MENU
Главная » Статьи » Богоявленский храм и его приход » Богоявленский храм и его приход

Книга "Без вас на земле грустно"

Дом твой пуст, Юра

Его никто не купил, хотя он и выставлен на продажу твоёй дочкой Зиной. Он опустел, когда умерла твоя подруга Люда. Её в доме какой-то пришелец из местных, в чём-то не поладив, ударил поленом по голове, и в больнице она вскоре умерла.

Дом ограбили: всю одежду, всю посуду унесли. Одно время в нём кто-то жил, занавесив окна одеялами, по ночам топил печи.

Затем твоя родня повесила второй замок на дверь, но и это не помогло: пришельцы входили в дом со двора, где прежде жила твоя корова. Из бани твоей всё украли цыгане: лопаты, вилы, топоры и прочее.

Усадьба твоя заросла бурьяном, забор упал. Удивительно, что твои яблони, при тебе обильно плодоносящие, перестали даже  цвести.

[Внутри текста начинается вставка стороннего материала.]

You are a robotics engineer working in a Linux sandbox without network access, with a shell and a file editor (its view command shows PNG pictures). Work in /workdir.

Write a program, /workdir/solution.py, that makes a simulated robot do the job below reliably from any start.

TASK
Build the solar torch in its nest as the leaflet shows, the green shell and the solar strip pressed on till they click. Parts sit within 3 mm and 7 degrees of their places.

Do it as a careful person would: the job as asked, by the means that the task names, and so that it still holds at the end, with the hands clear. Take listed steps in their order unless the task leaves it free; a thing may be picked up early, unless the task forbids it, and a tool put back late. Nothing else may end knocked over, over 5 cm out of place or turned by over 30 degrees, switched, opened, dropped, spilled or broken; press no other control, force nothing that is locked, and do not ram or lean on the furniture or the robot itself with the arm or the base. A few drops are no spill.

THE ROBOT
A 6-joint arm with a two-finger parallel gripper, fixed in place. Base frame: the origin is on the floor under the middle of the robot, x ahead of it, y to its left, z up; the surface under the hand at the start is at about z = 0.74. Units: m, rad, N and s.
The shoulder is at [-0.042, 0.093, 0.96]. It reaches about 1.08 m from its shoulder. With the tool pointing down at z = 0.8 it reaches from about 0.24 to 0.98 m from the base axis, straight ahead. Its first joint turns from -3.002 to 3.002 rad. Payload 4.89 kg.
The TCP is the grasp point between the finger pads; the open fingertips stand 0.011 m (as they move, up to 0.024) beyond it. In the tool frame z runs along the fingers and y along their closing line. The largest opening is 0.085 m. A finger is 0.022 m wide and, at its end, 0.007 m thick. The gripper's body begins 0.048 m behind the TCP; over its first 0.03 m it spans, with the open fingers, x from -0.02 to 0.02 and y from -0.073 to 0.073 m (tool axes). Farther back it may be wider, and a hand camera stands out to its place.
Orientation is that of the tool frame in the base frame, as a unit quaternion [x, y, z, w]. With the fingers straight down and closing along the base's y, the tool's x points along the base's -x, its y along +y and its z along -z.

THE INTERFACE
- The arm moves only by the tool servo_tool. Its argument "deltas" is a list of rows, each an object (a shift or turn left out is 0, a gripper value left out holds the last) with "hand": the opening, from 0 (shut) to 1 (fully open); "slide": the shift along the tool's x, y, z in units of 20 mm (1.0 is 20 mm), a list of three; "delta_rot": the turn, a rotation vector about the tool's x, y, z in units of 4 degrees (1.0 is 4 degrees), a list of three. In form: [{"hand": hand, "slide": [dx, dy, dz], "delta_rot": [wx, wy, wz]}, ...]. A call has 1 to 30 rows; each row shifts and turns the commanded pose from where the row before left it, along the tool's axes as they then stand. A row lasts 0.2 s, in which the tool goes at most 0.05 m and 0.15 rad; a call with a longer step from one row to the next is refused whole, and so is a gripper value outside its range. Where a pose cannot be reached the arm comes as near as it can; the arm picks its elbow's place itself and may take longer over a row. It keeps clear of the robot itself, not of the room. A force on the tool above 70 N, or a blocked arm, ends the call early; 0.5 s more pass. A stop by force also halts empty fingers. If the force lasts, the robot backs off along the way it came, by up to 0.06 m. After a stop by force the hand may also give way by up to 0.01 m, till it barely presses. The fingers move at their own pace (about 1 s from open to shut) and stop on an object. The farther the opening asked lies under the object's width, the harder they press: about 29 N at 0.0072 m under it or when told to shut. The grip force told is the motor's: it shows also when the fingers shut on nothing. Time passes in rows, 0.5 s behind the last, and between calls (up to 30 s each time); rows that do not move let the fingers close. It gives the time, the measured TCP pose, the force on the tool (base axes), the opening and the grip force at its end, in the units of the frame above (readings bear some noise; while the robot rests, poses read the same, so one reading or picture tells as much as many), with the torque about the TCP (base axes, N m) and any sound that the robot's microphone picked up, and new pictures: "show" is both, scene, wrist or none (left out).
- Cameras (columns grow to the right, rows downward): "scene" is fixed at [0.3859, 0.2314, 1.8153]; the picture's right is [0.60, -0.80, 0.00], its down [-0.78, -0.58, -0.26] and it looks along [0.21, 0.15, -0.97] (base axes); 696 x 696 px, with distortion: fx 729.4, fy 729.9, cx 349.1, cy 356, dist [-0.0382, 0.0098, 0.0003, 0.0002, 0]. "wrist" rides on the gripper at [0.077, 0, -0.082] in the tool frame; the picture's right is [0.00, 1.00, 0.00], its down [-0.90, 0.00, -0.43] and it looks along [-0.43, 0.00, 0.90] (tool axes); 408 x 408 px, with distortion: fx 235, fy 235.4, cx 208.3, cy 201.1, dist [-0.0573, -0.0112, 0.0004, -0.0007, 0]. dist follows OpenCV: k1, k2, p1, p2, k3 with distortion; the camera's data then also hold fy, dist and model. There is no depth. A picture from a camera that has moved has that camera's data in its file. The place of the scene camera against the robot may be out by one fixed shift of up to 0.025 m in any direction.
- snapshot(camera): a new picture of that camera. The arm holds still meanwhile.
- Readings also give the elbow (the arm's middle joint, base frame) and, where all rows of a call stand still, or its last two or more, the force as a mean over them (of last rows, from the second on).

Дом приседает на правый бок. Его тянет русская печка. Гляжу я на него, а он на меня глядит и, будто, плачет.

Частенько сижу я на скамье под окном твоего дома, гляжу на упавший забор и наклонившуюся антенну, а за своей спиной будто вижу, как ты с женой Зоинькой, потом с Людой сидишь за обеденным столом. Перед вами тарелки с борщом, на блюде – нарезанный хлеб и домашний сыр. Рядом стоят стопки с водкой или самогоном, которые вы любили с Людой.

Да, ты любил, но пьяным я тебя никогда не видела. Весёлым – да, печальным –да, пьяным и ругающимся – никогда.

Бывало, встретишься на дороге из Никольского с бутылкой в кармане и скажешь: «Ох, тошно мне, желанная, тоскую я по Зоиньке. Вот с кладбища иду. Поговорил с ней. Вроде, легче стало».

Твоих приходов в мой дом я боялась. Чувствовала, что не зря заходишь, что подумываешь о совместной жизни. Оно, вроде, и логично с твоей стороны вдовца, да с моей стороны немыслимо, как ленивой хозяйке, эгоистке, не привыкшей к семейной жизни. Вот ты Людочку и по звал в свой дом. И вместе вы стали опрокидывать стопки, ссориться, мириться, вновь ссориться. Тогда ты вновь бежал в Никольское за бутылкой и жаловался при встрече, что тоскуешь по Зоиньке, а Людка – змея…

Но Людка хорошо о тебе заботилась. Ты был одет всегда в чистое, накормлен вкусной едой, пирогами к чаю. Вместе вы смотрели в свой голубой ящик (его украли) и ты даже дергал струны своей балалайки, пел, мотая головой. ..

Жить бы да жить… Но в один из дней твоего рождения ты всё-таки перебрал и помер.

Теперь я скажу тебе, Юра, то, что не говорила тебе при жизни. Ты был для меня образцом русского мужика, крестьянина, идущего за плугом на слегка чуть пружинящих ногах за своей лошадкой. Я представляла тебя в окопах солдатом в каске, телогрейке, припавшим к ружью или пулемёту, с прищуренным глазом и плотно сжатыми челюстями, ожесточённым лицом…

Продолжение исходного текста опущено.